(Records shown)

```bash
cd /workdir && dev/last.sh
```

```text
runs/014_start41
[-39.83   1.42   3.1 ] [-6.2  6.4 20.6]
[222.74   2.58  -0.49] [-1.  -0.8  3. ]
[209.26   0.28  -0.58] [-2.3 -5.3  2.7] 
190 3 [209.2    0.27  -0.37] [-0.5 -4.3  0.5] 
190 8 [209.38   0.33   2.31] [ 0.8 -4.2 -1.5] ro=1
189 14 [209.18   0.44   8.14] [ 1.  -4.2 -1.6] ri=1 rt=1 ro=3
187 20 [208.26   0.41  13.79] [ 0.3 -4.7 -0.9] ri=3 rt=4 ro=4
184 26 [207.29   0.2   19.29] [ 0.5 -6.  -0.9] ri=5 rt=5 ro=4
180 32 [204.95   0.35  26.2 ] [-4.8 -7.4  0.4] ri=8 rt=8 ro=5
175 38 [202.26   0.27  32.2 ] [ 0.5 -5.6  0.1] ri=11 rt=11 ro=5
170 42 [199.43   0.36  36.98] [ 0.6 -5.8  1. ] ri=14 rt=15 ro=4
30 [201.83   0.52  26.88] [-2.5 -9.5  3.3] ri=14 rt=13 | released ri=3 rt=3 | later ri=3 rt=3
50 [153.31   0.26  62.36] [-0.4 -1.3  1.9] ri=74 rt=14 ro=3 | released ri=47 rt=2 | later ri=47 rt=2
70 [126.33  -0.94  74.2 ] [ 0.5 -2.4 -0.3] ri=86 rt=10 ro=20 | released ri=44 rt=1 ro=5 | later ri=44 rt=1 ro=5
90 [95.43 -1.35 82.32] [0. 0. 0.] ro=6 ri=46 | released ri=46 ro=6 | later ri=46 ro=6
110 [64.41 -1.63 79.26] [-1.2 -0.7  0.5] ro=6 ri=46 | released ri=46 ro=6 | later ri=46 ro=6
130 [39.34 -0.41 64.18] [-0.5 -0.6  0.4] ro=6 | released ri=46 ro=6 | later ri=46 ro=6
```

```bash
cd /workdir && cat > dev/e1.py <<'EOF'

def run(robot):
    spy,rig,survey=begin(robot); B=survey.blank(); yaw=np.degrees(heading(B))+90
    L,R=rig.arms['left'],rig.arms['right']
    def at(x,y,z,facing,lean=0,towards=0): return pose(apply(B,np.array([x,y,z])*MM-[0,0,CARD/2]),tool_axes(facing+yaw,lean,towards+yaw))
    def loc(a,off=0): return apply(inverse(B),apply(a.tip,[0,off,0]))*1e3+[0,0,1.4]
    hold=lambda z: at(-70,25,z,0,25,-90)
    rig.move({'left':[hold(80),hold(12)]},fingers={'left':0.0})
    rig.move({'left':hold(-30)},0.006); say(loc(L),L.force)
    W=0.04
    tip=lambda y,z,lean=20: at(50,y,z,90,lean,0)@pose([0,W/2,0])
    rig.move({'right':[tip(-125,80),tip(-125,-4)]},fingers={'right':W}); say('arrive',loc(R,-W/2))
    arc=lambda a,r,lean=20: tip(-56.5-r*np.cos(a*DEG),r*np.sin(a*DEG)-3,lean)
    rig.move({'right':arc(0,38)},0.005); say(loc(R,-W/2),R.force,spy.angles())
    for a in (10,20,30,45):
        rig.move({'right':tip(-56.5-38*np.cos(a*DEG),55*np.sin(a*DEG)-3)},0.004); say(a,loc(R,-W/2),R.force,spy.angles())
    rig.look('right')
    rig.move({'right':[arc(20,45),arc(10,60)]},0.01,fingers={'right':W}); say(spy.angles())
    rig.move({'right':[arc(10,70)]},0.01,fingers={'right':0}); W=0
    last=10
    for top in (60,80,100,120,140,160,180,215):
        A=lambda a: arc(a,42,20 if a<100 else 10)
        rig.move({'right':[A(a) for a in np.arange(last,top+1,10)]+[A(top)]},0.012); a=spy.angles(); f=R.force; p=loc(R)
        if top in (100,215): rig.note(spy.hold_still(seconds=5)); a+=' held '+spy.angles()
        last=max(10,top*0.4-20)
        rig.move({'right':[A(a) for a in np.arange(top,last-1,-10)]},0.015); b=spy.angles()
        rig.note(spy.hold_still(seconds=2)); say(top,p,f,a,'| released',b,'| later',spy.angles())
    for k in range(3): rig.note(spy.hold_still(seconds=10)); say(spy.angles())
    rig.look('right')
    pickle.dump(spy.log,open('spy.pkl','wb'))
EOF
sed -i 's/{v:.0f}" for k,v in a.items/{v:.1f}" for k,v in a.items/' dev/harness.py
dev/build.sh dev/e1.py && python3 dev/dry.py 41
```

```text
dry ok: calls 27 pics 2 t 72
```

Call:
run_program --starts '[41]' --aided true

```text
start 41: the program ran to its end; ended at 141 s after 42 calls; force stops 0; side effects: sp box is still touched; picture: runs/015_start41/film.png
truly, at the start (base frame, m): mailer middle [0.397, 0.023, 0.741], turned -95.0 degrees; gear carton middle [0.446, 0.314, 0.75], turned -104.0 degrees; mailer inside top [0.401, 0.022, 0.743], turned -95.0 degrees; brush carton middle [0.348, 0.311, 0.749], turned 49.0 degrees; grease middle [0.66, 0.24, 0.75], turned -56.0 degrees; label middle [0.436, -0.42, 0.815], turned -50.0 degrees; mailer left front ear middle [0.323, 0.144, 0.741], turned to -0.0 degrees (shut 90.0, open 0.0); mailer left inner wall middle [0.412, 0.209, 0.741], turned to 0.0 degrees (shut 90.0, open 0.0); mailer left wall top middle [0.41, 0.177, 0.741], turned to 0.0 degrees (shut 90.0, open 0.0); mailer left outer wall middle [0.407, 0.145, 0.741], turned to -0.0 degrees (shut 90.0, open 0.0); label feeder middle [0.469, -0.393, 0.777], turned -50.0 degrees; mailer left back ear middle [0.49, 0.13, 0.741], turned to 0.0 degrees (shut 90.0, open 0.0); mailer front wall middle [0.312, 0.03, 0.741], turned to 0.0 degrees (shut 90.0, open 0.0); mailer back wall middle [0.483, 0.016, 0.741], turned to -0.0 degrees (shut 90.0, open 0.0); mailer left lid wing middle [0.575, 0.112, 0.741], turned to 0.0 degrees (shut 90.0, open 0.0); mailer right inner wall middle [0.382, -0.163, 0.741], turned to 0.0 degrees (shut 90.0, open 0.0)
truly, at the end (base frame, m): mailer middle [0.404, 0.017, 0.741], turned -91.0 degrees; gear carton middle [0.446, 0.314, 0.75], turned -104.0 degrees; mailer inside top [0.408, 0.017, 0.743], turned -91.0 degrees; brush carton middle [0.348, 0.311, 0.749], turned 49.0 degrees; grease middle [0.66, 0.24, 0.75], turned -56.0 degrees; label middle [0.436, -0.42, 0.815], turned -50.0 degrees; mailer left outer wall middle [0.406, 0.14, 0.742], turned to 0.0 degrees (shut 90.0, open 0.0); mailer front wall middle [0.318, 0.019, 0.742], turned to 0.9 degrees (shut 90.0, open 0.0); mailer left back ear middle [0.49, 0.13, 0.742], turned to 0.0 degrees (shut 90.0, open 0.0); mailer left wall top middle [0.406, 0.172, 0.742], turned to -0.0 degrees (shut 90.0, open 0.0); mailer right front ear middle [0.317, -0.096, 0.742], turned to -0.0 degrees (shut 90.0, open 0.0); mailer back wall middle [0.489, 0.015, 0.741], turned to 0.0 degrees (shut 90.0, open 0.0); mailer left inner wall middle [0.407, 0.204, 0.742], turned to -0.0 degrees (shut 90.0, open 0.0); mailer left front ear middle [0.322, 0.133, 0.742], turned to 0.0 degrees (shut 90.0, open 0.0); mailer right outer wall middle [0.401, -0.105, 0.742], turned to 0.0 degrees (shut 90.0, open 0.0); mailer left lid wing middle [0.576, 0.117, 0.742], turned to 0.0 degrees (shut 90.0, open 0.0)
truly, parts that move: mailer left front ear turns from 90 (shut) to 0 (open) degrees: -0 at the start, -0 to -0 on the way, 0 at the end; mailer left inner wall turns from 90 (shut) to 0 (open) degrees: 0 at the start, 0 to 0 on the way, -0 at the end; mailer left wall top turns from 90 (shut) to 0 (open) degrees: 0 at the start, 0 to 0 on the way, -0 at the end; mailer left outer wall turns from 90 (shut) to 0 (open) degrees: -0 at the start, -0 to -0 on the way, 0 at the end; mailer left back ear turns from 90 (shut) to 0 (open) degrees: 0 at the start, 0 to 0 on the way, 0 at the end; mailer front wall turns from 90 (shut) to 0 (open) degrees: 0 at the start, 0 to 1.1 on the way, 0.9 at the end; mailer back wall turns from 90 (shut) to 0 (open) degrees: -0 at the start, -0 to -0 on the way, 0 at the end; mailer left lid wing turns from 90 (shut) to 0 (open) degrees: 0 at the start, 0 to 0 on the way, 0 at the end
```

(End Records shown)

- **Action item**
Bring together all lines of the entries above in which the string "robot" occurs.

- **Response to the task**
def run(robot):
    spy,rig,survey=begin(robot); B=survey.blank(); yaw=np.degrees(heading(B))+90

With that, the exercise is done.